Apoorva Nanjangud, Postdoctoral researcher, Radboud Institute of Culture and History, Radboud University. Her PhD project (2016–2021) on Bollywood Tourism was a part of the European Research Council funded project ‘Worlds of Imagination’ that aimed to investigate Media tourism in India. Her work has been published into journals such as European Journal of Cultural Studies, Tourist Studies, Current Issues in Tourism and South Asian Popular Culture
Sean Kim: “Film tourism revisited. From a critical systems perspective”

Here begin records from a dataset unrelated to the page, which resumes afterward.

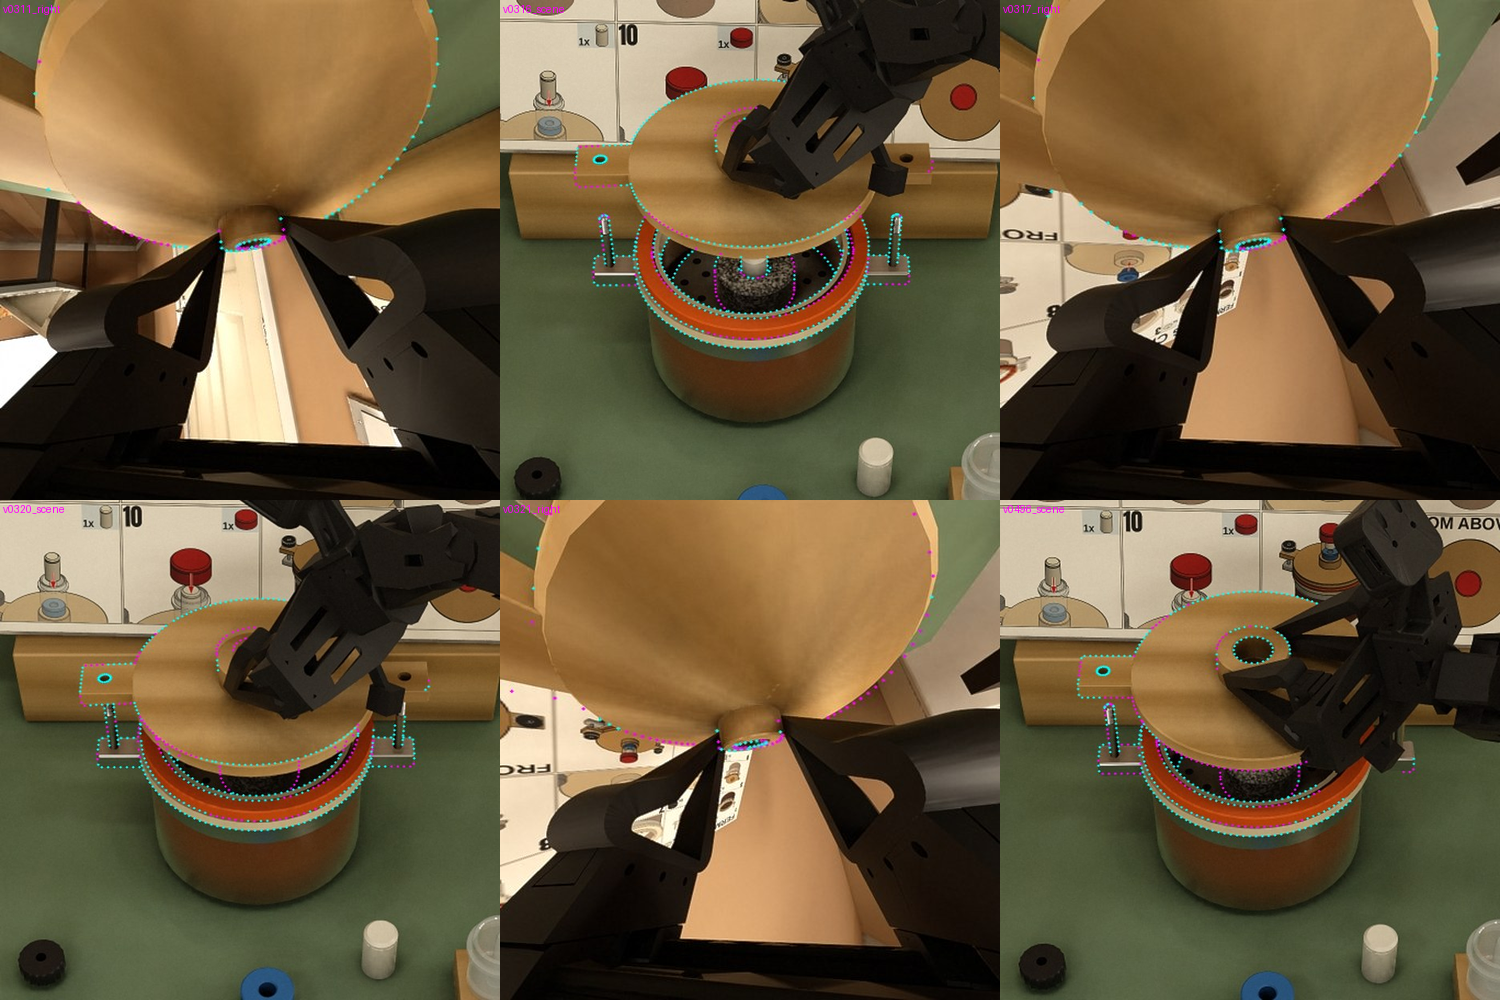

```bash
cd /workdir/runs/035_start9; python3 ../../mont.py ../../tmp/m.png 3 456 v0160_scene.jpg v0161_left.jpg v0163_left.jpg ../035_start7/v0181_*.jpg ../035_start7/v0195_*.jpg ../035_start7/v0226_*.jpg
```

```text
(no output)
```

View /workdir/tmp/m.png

Fascination with motion pictures in the past several decades has led to an unprecedented shift in cultures and sub-cultures, not least in desires to feel and experience the context featured through the screen. We thus cast attention to the phenomenon of film tourism that emphasizes travelling to locations featured in motion pictures including movies, television series, and animated films. The emergence of the phenomenon naturally resulted in scholarly attention over the past two decades, which has carved a growing tourism field of research of its own whilst being inextricably interdisciplinary in nature. In this talk, I share a scientometric systematic literature review of global film tourism literature to provide a critical systems perspective on film tourism, delineating four distinct clusters of research, gaps in the literature, and directions for future research.
Sean Kim (Ph.D.) is Associate Professor of Tourism and Creative Industries at the School of Business & Law in Edith Cowan University, Australia. He is an internationally recognized scholar in the field of film tourism and its broader impacts and implications. His work is international and interdisciplinary at the boundaries of social psychology, cultural studies, media studies, geography, and tourism. He is Associate Editor of Journal of Hospitality & Tourism Research and Co-Editor of Film Tourism in Asia: Evolution, Transformation and Trajectory (2018).